Di tingkat nasional, datanya masih dari apa yang dilakukan di tingkat daerah. Pembangunan SDGs di kabupaten/kota menghasilkan nilai-nilai indikator yang mendukung capaian SDGs secara nasional.
Secara implementasi di level nasional harus dijalankan multipihak. “Ada yang namanya kerangka kelembagaan multipihak melalui Kepmen Bappenas nomor 127 tahun 2018. Itu sudah habis,” kata Bona Tua.
Ketika posisi kerangka kelembagaan sudah habis, Bappenas harus memperbarui itu. Di situ ada tim pelaksana nasional, tim koordinasi nasional, dan lainnya yang digawangi Kementerian PPN atau Bappenas. “Di situlah ada CSO, NGO, universitas, dan lainnya.”
Begitu juga dengan Kepmen yang telah habis sejak 2019, Bona meminta Bappenas untuk memperbarui, termasuk rencana aksinya agar kegiatan pencapaian target SDGs ini bisa dilakukan.
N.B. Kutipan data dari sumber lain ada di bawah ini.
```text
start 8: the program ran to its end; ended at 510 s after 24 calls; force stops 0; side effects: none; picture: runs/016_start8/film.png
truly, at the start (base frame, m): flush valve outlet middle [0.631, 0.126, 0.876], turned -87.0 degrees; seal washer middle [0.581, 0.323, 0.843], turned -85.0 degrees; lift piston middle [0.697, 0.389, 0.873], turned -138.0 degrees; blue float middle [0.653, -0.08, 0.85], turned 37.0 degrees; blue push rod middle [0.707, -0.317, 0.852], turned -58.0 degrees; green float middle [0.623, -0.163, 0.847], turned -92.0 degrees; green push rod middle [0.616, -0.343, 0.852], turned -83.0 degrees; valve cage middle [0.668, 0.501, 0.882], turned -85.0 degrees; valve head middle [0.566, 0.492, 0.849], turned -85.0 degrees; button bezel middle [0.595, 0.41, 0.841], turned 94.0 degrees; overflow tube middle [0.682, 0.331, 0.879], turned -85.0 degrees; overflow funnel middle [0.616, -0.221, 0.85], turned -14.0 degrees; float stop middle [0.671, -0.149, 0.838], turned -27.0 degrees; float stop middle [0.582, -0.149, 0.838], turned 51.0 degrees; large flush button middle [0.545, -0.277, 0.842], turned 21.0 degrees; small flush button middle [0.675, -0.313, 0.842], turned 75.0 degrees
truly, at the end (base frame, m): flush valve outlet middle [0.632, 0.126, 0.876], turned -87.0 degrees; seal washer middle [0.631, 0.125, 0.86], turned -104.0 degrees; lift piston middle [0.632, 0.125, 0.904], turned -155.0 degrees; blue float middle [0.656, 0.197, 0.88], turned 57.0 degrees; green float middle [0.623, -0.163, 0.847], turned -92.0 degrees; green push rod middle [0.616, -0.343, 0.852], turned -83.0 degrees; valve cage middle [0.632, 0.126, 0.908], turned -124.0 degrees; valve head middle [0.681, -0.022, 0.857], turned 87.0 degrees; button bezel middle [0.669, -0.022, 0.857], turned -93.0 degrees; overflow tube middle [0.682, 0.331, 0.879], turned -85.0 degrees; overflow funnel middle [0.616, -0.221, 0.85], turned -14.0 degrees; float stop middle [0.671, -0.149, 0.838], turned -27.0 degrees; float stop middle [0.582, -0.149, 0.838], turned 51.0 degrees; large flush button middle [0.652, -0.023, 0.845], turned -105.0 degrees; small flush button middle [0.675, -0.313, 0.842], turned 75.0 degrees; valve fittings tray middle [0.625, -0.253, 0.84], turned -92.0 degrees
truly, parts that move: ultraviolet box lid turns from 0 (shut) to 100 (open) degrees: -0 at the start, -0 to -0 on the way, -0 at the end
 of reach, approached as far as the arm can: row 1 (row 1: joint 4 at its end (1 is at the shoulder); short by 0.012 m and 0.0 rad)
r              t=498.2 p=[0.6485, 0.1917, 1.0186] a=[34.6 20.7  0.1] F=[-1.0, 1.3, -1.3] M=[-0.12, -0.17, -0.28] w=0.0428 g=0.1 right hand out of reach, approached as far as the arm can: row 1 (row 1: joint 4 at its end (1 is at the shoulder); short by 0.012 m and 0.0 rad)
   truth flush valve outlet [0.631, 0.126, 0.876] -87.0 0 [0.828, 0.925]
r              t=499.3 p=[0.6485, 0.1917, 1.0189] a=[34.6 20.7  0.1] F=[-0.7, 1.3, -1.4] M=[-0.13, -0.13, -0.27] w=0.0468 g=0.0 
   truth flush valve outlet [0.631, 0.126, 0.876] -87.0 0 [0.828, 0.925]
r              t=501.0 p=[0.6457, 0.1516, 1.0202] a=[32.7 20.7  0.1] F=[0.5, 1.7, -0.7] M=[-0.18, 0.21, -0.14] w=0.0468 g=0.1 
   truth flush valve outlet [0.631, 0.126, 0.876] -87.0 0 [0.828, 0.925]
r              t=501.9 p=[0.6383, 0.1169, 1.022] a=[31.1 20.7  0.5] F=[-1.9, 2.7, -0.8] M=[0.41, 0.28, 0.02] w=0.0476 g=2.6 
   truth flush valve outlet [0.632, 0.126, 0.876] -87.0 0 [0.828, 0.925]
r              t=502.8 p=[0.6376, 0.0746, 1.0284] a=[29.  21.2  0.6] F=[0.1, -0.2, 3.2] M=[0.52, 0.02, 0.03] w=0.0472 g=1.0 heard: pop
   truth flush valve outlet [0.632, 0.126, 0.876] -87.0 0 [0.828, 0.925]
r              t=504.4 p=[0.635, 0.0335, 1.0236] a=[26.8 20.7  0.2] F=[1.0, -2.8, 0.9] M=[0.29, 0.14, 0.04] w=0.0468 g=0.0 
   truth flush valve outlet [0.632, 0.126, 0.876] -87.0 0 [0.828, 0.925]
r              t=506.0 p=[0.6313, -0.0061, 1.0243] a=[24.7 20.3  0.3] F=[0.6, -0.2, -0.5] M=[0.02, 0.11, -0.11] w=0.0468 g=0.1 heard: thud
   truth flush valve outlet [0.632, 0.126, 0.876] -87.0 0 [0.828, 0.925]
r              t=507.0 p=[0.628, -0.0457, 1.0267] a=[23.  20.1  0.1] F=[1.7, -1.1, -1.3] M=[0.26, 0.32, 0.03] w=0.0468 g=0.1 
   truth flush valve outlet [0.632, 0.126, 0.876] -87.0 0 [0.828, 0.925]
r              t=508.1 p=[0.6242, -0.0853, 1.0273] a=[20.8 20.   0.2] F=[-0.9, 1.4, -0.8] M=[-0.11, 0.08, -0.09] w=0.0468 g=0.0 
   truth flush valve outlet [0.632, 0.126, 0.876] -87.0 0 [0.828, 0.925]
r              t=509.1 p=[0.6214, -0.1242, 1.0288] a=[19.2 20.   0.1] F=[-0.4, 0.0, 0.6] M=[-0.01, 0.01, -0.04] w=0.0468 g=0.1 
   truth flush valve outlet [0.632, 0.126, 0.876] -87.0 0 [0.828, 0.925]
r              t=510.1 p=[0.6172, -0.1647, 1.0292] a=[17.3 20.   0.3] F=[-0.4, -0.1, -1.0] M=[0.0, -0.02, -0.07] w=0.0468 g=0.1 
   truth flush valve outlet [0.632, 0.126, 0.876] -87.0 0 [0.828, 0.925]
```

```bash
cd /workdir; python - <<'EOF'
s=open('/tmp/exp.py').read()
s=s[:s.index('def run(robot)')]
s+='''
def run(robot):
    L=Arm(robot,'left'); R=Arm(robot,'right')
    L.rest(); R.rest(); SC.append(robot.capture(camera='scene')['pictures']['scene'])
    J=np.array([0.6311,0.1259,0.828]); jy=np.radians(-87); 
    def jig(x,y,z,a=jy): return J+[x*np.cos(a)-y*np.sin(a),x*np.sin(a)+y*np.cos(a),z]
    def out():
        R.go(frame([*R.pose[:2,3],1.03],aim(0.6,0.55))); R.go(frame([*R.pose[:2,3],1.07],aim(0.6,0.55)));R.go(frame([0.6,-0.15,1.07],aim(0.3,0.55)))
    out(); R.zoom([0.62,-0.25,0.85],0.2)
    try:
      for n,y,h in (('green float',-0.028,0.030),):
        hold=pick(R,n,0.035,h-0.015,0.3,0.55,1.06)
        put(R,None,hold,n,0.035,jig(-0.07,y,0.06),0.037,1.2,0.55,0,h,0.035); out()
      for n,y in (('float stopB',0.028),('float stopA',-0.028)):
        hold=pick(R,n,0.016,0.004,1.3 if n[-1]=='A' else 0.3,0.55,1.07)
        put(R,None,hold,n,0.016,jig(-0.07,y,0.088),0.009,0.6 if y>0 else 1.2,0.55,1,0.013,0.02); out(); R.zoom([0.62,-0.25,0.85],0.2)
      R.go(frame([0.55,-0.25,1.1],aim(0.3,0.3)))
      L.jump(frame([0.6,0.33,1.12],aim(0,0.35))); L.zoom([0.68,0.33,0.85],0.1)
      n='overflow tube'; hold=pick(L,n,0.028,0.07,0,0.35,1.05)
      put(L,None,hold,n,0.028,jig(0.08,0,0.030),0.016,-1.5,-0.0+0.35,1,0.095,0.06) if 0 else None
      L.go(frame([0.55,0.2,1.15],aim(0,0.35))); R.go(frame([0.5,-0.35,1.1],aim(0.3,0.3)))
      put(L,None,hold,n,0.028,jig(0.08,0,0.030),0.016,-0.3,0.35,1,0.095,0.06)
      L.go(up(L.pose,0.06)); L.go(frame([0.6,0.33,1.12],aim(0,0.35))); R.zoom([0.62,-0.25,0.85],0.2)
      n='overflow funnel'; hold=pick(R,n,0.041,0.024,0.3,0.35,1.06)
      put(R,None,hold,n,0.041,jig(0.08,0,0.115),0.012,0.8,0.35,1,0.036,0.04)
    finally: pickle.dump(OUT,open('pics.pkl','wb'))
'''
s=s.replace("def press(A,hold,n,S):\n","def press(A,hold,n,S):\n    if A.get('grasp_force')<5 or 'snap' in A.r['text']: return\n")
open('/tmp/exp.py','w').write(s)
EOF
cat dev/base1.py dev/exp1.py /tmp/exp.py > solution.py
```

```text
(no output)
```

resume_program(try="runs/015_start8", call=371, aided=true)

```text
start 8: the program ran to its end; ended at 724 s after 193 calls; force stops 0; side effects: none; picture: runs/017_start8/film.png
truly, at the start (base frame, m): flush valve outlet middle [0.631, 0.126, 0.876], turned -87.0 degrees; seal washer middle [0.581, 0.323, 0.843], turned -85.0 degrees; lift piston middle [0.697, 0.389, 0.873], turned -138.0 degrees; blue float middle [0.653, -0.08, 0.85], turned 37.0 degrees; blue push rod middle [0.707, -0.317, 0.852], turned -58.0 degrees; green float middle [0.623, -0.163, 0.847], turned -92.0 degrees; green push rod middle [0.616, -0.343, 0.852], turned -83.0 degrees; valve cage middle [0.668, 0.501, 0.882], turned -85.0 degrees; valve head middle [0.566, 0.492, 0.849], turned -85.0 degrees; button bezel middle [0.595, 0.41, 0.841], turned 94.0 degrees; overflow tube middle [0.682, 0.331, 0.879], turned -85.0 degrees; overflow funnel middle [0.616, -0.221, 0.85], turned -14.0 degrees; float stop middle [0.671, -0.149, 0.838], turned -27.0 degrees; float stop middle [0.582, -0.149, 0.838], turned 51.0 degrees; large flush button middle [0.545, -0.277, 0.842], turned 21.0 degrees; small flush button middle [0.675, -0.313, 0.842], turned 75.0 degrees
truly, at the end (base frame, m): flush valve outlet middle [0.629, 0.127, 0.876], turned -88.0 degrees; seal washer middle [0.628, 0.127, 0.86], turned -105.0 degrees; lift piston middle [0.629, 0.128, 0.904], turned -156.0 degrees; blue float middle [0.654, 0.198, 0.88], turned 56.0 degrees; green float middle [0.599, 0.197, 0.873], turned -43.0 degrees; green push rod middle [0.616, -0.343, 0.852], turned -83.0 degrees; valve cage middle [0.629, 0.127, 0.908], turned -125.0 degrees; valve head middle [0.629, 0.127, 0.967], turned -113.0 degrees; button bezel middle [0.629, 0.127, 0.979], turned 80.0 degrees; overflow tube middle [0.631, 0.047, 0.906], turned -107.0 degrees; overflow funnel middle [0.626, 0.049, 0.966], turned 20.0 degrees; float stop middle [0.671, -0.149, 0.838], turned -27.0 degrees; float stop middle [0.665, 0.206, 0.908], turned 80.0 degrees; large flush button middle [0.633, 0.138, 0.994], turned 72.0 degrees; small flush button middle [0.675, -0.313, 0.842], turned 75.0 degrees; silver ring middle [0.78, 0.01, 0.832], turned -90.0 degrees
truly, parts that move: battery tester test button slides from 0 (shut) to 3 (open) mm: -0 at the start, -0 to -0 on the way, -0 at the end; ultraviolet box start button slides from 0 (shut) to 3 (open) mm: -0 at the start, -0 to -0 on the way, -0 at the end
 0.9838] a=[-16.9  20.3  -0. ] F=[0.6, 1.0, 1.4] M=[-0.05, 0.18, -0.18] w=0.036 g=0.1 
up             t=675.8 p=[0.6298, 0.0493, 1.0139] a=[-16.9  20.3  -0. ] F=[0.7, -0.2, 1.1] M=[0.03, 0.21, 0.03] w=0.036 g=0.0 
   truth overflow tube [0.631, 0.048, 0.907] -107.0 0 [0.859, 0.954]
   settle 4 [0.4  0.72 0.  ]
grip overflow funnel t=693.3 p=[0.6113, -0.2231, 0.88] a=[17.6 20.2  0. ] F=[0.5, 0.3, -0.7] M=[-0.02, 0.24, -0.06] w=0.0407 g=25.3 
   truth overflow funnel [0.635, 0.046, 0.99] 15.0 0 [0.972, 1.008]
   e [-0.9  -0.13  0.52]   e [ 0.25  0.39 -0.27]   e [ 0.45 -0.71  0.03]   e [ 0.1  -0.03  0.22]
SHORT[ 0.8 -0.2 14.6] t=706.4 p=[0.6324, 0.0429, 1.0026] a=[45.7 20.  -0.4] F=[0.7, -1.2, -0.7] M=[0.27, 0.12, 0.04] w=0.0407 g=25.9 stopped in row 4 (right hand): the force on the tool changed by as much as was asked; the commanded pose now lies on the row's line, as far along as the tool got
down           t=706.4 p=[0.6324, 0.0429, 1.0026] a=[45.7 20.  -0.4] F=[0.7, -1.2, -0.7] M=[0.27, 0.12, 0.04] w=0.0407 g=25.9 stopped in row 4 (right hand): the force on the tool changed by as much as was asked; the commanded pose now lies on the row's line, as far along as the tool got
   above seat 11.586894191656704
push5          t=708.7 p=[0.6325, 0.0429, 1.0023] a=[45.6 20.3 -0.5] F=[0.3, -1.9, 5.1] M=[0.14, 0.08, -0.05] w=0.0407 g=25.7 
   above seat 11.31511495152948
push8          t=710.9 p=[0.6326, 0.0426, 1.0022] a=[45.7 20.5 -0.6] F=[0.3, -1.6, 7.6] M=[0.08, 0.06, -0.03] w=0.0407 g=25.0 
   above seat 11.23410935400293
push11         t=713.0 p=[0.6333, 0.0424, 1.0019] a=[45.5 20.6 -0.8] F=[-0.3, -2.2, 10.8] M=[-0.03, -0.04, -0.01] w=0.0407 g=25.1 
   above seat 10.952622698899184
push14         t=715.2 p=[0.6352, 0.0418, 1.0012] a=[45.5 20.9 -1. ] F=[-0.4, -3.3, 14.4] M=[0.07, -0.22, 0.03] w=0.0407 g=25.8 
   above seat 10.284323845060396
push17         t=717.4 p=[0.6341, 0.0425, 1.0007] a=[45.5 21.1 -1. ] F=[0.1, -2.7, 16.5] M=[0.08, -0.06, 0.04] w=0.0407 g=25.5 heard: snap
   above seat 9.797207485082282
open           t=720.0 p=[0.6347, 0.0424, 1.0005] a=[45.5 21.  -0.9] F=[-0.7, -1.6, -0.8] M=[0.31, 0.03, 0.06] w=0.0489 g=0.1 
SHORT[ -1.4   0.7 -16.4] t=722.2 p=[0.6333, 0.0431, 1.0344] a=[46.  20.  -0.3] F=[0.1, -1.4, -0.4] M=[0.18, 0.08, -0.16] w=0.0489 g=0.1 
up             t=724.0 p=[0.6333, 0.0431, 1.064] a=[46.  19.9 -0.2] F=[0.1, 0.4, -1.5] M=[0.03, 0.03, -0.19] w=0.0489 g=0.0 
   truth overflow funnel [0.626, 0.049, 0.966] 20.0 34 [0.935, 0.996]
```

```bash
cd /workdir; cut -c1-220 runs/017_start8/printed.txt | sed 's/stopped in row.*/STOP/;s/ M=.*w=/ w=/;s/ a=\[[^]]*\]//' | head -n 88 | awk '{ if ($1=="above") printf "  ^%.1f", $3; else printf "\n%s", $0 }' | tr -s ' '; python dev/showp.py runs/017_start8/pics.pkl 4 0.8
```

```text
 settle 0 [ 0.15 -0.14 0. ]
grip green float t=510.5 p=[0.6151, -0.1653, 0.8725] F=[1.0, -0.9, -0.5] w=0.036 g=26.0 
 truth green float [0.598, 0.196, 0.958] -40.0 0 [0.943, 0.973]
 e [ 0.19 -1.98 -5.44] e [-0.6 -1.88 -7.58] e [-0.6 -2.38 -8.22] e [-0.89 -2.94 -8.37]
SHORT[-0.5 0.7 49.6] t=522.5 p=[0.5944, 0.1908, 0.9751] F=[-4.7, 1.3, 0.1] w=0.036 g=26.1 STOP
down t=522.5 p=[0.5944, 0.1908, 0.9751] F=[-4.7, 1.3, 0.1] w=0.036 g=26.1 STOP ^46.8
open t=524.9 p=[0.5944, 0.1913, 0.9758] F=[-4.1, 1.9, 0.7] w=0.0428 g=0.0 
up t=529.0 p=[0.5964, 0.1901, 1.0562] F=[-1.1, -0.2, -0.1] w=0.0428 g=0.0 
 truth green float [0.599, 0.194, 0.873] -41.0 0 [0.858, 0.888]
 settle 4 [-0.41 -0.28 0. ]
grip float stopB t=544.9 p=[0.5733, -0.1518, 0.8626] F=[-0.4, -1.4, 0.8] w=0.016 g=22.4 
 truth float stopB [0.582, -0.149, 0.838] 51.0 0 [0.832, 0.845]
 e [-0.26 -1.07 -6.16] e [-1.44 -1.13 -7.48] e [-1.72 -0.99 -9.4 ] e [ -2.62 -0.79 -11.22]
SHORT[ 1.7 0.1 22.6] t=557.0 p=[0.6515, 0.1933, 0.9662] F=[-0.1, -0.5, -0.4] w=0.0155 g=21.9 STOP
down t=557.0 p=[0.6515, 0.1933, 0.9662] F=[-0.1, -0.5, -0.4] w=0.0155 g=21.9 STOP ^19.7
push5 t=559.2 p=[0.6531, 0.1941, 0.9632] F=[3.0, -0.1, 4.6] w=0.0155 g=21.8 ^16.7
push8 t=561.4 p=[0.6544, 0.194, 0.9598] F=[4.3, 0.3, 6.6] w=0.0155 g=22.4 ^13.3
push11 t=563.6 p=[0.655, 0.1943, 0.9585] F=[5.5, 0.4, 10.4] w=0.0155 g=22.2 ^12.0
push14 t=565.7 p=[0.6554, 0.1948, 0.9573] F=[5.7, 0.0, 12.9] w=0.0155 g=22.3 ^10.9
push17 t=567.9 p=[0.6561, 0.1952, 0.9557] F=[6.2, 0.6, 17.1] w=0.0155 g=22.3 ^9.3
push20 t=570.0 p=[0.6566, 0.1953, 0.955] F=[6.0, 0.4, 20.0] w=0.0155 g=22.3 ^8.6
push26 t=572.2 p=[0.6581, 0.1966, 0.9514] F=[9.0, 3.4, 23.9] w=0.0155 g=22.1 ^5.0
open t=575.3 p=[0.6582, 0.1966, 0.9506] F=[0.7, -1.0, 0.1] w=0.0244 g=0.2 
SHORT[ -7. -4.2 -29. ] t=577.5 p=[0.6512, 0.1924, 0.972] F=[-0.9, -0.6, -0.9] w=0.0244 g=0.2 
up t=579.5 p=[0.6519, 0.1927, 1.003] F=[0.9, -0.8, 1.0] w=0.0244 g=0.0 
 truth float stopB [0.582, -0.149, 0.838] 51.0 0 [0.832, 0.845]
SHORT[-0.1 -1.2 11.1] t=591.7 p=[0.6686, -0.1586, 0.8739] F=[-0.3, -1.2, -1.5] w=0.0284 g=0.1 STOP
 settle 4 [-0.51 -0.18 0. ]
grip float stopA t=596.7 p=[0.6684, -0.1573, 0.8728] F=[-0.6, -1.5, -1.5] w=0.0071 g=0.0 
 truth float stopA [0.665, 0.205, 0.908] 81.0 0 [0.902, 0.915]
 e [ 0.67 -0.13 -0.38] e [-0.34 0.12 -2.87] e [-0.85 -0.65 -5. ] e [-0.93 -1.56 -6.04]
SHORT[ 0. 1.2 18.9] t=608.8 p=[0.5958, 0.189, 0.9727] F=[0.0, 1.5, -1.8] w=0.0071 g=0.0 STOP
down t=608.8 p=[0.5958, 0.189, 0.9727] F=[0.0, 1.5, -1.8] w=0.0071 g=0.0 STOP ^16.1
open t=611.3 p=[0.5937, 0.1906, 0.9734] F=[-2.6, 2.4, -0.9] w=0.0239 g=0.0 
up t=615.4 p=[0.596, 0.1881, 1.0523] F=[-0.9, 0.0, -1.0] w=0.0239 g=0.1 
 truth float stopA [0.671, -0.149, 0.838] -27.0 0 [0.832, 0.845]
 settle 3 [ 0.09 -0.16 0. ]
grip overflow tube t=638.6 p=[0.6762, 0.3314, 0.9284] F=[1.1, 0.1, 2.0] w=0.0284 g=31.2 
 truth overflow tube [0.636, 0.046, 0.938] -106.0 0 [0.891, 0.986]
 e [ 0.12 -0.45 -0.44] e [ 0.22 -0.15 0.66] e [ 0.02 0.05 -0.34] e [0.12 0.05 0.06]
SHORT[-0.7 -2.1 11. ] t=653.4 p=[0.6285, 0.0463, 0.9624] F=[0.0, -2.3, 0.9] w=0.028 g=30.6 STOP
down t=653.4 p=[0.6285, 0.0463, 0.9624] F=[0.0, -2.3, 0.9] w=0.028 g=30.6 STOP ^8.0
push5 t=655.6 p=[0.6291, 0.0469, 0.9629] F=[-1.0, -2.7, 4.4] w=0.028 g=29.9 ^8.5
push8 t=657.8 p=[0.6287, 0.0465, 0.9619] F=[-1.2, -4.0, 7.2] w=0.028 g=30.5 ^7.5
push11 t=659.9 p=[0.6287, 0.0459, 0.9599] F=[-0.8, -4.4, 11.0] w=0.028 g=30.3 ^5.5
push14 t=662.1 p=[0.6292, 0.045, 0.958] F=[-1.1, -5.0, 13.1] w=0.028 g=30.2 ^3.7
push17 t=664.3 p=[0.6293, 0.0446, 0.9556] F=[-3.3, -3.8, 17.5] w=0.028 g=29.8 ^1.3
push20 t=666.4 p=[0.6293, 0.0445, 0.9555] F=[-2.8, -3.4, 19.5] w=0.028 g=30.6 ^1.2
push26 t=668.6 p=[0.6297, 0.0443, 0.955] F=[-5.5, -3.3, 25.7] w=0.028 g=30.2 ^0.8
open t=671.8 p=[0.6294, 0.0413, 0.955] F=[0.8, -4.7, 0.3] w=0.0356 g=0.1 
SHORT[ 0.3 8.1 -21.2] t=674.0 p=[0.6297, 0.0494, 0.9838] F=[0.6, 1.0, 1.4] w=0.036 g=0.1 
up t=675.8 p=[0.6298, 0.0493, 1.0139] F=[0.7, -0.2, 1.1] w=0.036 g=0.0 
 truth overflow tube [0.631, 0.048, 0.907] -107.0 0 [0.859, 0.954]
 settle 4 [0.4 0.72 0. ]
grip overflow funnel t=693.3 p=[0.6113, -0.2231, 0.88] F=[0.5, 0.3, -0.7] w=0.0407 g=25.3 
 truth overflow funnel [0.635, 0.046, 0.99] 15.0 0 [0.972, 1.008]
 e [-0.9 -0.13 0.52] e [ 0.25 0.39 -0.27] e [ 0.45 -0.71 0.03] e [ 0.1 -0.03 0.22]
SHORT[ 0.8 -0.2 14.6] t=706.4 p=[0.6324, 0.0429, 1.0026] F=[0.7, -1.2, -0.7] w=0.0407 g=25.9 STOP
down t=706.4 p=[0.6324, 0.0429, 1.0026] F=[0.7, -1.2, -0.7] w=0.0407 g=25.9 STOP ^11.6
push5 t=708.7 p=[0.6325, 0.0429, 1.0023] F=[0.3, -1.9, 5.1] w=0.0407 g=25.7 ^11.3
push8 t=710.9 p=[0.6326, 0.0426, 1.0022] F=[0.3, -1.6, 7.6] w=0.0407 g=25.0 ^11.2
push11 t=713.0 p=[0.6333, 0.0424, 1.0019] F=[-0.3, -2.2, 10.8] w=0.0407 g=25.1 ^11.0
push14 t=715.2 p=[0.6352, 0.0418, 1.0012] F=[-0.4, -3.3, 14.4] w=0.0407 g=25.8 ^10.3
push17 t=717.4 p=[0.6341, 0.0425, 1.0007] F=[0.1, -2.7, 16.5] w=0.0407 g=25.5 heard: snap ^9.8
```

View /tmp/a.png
Rencana aksi tersebut harus segera disusun sampai tahun 2024.
Menurut Bona, untuk menjalankan SDGs ini tidak bisa hanya berpegang pada peta jalan saja yang merupakan target lima tahunan, namun juga harus membuat rencana aksi yang merupakan target setiap tahun. “Saya belum tahu bagaimana penyusunannya, karena COVID-19 juga.”
Kerangka regulasi saat ini sudah habis, namun dirinya tidak tahu bagaimana pemerintah melibatkan kembali implementasi pelaksanaan yang multipihak untuk menyusun rencana aksi. “Apakah pemerintah akan membuat rencana aksi hingga 2024 tanpa melibatkan multipihak, terutama minimum hanya melibatkan kelompok yang ingin memberikan pendanaan seperti swasta, filantropi. Atau mereka juga akan melibatkan kelompok-kelompok di luar yang memberikan donasi, misalnya universitas, organisasi keagamaan, CSO, NGO. Kita belum tahu dari sisi tata kelola. Kita belum tahu gimana ke depan karena situasi COVID,” tuturnya.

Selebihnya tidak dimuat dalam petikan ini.